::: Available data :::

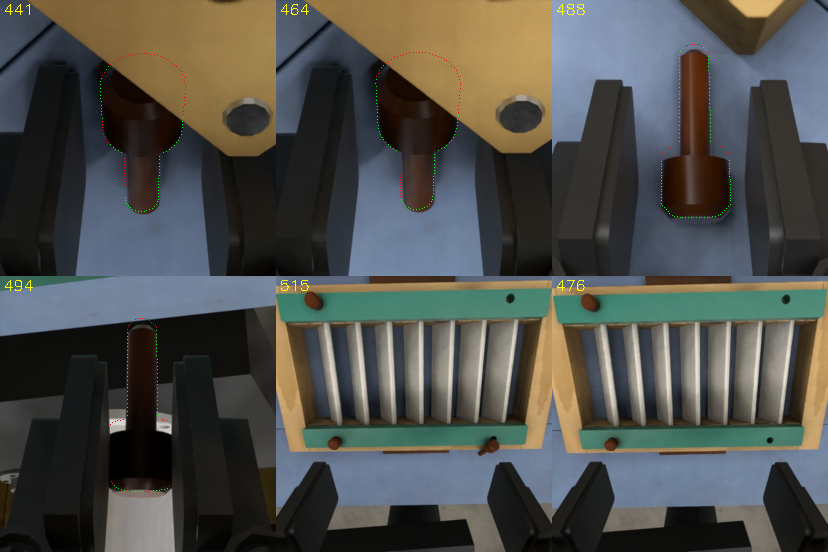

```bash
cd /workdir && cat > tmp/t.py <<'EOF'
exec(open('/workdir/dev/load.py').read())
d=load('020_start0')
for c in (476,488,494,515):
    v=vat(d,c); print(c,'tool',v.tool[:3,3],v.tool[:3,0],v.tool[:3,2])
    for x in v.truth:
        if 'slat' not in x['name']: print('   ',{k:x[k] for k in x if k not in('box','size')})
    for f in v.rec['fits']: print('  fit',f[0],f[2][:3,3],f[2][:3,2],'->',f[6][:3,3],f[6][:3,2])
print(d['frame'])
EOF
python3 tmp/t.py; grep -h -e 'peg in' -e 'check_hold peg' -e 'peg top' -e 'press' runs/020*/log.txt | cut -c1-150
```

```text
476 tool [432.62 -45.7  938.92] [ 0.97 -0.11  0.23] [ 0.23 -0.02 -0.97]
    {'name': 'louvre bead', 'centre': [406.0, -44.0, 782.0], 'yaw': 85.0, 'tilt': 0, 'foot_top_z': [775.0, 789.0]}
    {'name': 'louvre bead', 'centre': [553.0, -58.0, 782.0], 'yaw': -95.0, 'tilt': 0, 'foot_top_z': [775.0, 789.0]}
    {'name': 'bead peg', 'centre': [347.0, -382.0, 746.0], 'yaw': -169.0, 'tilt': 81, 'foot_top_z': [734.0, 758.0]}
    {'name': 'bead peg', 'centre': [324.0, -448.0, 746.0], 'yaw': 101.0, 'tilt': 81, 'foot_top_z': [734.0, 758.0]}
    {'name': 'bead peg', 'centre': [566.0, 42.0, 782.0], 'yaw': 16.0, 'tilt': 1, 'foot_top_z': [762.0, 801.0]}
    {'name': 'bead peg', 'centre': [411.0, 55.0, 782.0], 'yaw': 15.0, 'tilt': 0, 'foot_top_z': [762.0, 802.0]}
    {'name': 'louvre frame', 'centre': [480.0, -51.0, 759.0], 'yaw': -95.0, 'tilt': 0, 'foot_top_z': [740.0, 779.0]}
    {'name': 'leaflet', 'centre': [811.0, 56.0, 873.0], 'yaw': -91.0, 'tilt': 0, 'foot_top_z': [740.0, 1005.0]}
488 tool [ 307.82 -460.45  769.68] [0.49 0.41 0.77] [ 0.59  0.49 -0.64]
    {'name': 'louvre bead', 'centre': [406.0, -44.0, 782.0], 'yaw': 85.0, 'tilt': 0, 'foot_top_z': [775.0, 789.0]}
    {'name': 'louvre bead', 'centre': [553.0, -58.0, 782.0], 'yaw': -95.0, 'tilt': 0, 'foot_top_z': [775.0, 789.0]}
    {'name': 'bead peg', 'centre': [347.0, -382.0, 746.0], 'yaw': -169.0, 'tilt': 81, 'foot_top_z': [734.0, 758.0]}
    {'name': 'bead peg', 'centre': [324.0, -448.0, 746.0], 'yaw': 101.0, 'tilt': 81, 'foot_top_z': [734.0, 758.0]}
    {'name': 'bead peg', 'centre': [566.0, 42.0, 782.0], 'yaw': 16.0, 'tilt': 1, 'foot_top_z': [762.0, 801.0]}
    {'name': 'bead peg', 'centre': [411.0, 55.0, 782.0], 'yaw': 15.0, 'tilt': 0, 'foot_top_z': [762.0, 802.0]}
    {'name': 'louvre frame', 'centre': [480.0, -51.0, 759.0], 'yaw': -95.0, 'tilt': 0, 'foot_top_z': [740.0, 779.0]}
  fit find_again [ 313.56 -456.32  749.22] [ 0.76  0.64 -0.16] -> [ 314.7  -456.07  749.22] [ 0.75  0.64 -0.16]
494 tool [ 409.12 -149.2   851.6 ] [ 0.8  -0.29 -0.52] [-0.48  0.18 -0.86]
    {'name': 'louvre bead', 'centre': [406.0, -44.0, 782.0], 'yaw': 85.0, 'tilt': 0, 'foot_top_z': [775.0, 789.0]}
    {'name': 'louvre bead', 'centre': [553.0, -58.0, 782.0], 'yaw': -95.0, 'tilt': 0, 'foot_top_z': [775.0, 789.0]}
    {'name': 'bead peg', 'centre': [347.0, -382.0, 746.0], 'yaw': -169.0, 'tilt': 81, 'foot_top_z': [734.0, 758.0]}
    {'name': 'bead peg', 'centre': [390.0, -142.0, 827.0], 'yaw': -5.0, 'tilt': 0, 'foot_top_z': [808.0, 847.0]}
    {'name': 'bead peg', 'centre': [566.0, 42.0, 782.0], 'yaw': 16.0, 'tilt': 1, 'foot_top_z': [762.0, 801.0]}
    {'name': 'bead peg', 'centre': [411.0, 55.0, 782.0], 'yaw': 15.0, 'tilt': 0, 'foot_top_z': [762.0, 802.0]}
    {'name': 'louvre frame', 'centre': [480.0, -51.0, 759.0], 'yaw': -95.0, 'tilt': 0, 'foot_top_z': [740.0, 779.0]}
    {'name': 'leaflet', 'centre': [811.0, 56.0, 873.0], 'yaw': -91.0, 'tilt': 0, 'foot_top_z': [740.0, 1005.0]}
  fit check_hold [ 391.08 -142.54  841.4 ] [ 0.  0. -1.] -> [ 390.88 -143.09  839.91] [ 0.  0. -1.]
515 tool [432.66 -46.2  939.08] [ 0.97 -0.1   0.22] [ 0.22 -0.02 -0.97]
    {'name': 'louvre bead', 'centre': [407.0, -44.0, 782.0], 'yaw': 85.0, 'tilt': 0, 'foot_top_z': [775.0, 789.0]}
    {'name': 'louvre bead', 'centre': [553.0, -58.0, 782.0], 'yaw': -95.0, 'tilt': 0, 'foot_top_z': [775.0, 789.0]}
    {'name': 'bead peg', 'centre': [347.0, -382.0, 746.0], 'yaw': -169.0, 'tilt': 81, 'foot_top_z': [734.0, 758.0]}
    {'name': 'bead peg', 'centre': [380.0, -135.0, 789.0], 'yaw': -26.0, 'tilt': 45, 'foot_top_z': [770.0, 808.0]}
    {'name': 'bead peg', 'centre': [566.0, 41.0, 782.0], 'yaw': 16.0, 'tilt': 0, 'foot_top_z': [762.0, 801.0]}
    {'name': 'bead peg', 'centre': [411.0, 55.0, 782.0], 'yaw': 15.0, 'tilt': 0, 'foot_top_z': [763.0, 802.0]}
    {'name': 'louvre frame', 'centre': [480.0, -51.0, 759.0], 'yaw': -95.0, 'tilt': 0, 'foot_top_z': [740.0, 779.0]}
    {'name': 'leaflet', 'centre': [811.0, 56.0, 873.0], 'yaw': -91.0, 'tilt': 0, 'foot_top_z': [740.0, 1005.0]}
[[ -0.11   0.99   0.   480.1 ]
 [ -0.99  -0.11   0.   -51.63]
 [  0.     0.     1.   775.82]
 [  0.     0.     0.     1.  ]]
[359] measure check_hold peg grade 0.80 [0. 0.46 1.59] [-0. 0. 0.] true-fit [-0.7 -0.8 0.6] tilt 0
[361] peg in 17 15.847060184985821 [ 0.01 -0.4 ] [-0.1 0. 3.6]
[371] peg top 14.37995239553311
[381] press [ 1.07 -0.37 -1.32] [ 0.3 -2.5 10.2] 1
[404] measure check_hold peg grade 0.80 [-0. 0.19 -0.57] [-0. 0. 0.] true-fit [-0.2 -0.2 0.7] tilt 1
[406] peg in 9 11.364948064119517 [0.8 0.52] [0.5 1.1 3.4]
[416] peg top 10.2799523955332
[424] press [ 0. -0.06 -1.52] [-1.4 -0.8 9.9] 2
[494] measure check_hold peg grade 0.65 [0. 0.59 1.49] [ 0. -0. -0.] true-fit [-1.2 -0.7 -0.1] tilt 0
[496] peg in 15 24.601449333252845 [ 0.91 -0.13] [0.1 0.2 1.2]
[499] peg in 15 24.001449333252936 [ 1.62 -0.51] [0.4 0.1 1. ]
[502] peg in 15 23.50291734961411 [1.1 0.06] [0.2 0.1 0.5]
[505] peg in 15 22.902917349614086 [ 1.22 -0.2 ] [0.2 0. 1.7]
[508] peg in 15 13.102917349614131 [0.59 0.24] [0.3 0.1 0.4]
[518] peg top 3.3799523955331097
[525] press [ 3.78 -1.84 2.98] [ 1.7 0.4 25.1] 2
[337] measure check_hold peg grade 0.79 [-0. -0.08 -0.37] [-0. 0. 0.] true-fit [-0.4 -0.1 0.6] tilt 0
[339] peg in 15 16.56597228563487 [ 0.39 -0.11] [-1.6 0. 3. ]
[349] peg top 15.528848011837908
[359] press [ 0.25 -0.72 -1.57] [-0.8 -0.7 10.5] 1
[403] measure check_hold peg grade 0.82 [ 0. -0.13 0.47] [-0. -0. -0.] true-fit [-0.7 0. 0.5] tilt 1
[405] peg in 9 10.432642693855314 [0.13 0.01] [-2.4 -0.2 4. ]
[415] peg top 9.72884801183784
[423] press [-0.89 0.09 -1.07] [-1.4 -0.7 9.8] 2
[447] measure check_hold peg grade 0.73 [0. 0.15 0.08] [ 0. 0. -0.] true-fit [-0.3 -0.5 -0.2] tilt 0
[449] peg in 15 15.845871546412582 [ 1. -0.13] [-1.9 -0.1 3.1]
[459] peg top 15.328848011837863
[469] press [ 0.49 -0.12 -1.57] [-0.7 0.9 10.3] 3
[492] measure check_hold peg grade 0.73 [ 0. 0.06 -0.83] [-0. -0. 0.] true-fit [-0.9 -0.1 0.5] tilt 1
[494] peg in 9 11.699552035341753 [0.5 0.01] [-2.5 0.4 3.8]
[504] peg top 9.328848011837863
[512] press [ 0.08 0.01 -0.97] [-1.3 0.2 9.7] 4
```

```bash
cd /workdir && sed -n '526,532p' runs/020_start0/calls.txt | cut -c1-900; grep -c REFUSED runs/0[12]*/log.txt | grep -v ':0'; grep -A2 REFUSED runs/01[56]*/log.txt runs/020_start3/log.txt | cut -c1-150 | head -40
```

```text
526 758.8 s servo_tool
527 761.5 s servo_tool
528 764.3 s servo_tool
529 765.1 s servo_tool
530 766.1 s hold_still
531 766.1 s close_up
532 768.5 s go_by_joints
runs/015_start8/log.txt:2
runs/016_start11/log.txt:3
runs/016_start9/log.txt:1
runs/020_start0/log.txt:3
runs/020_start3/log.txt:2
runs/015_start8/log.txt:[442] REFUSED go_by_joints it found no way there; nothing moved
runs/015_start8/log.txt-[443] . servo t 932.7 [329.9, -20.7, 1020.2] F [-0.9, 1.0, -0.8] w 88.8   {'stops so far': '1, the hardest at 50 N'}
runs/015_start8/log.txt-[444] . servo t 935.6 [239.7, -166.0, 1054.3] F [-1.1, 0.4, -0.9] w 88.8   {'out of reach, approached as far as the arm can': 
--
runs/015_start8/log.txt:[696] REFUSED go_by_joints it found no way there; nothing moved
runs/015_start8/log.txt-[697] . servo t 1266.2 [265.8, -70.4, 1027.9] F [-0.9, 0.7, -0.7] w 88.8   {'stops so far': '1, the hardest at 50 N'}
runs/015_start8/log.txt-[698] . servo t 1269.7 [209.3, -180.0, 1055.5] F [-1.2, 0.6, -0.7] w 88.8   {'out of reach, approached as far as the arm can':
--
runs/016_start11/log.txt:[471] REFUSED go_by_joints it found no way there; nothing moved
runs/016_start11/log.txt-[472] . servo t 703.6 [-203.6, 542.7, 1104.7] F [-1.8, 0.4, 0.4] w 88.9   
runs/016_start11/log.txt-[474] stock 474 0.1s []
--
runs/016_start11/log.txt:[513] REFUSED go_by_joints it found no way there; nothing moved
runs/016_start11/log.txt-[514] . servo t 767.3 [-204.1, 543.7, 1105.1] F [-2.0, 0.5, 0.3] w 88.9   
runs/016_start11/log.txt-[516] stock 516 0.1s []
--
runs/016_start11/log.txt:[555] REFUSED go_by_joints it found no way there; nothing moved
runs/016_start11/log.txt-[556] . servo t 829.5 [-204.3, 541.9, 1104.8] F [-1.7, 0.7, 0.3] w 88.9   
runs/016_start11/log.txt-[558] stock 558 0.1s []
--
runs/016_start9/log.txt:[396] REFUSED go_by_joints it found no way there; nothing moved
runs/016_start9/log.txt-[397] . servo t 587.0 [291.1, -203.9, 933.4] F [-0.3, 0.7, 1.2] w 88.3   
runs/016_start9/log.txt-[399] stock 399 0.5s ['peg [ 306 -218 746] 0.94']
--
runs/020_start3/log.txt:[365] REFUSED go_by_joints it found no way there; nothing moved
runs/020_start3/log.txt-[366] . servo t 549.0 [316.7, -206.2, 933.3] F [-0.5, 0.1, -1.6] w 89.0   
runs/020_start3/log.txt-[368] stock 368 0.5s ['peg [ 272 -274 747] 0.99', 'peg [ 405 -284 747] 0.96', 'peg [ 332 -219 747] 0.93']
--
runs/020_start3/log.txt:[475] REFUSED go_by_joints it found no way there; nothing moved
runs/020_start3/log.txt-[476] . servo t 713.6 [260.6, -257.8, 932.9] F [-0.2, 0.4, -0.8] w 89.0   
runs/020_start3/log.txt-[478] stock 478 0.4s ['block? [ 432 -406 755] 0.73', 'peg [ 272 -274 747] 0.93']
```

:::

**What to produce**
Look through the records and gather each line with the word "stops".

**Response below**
runs/015_start8/log.txt-[443] . servo t 932.7 [329.9, -20.7, 1020.2] F [-0.9, 1.0, -0.8] w 88.8   {'stops so far': '1, the hardest at 50 N'}
runs/015_start8/log.txt-[697] . servo t 1266.2 [265.8, -70.4, 1027.9] F [-0.9, 0.7, -0.7] w 88.8   {'stops so far': '1, the hardest at 50 N'}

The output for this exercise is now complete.